There’s no reason why a switch can’t be made because of the current user number imbalance between Discord and Guilded. Sure, it might be a bit of work porting a community over from Discord to Guilded, but all the infrastructure currently exists to inform community members via Discord server announcements, game updates, social media posts, etc. You’ll definitely lose some players, but if you did all of the above and they still didn’t catch on, they were probably not that active in your group, to begin with. Most people here would agree that activity is more important than the member count for a community.

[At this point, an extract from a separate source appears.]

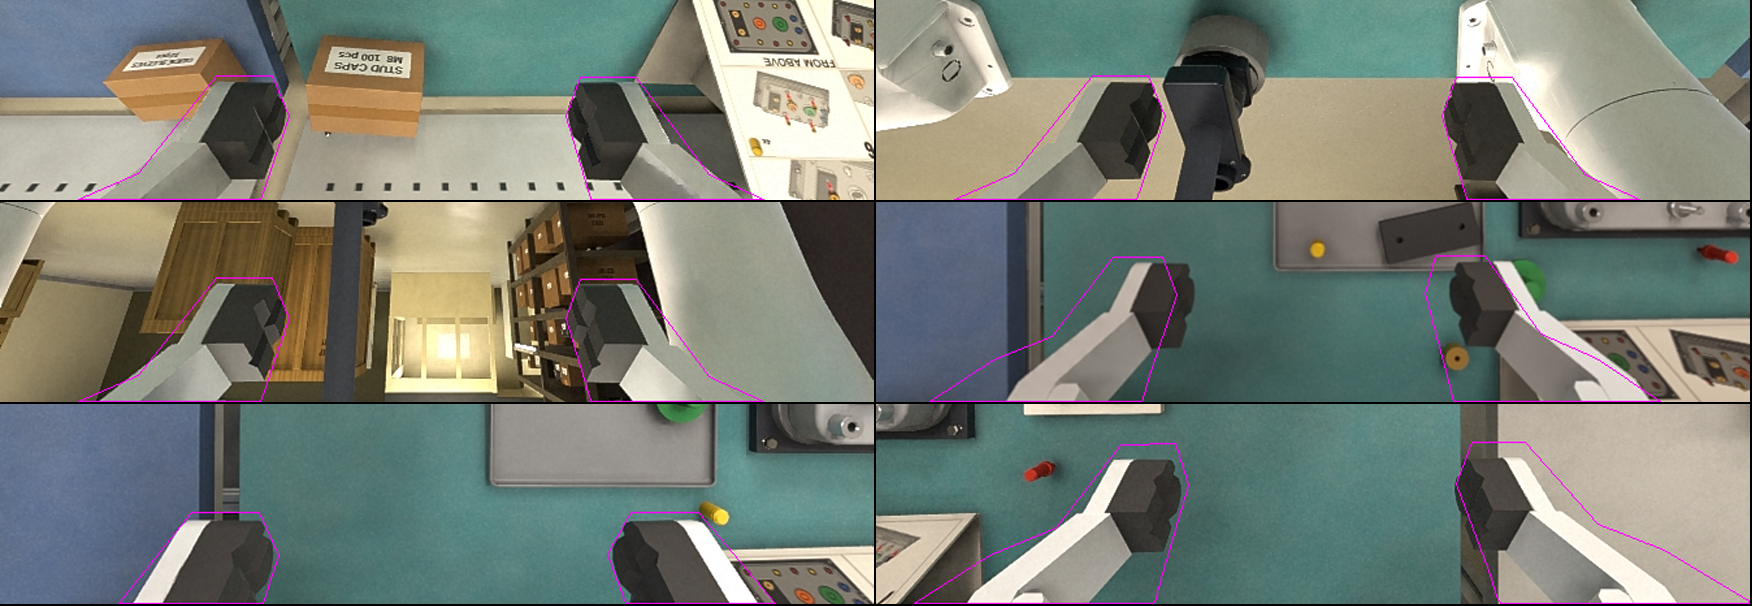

If Guilded gets more users, it’s naturally going to generate more interest in the platform, and that will lead to Guilded reaching parity with Discord (if it hasn’t already) faster and faster. Roblox regularly makes sweeping changes as I suggested for reasons like I mentioned in my first post (turning FilteringEnabled on for all games to protect against exploits, the recent advertisement changes, etc.). They may be unpopular at the time they’re enacted, but they are better for Roblox long-term. Roblox already seems to be steering in that direction.
I mean, they’re only working on an official anti-cheat now, after the platform has been up for 17 years. For them, when considering possible profit margins and potential safeguards against future scandals, there’s no such thing as “failing to deliver in time.”